Эгину хватило сообразительности воздержаться от вопросов, хотя многие, слишком многие вопросы саднили в мозгу и жгли язык.
Например, отчего эти кони скачут круп к крупу, хотя на них нет седоков?
Отчего кони не оседланы, хотя и взнузданы, а гривы их богато украшены чем-то пестрым – лентами, бусинами, цветами? Куда подевались седла?
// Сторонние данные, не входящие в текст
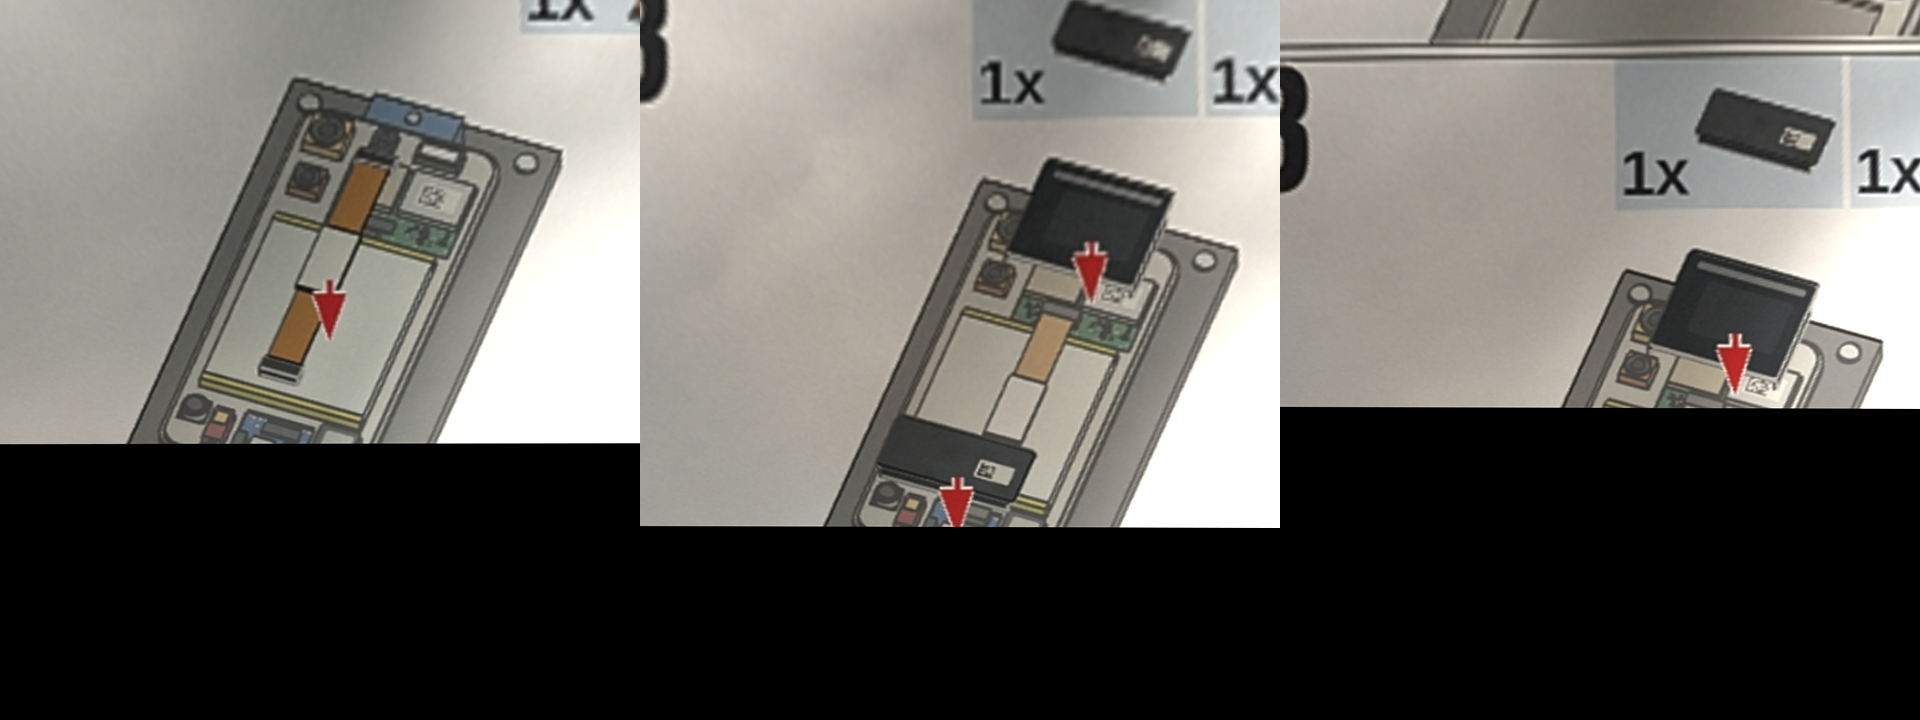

Да и что это вообще за существа? Кони ли? Эгин был готов биться об заклад, что никогда не видел похожих тварей ни в Варане, ни за его пределами. Длиннющие ноги, с пучками рыжей шерсти возле бабок, широченные копыта, тощие крупы и длинные, узкие морды с непостижимо странными глазами.
«Что это у них с глазами, Шотор?» – почему-то именно этот вопрос больше всего хотелось задать Знахарю. Что-то удерживало Эгина от вопроса, и воздержание это вызывало все нарастающее беспокойство…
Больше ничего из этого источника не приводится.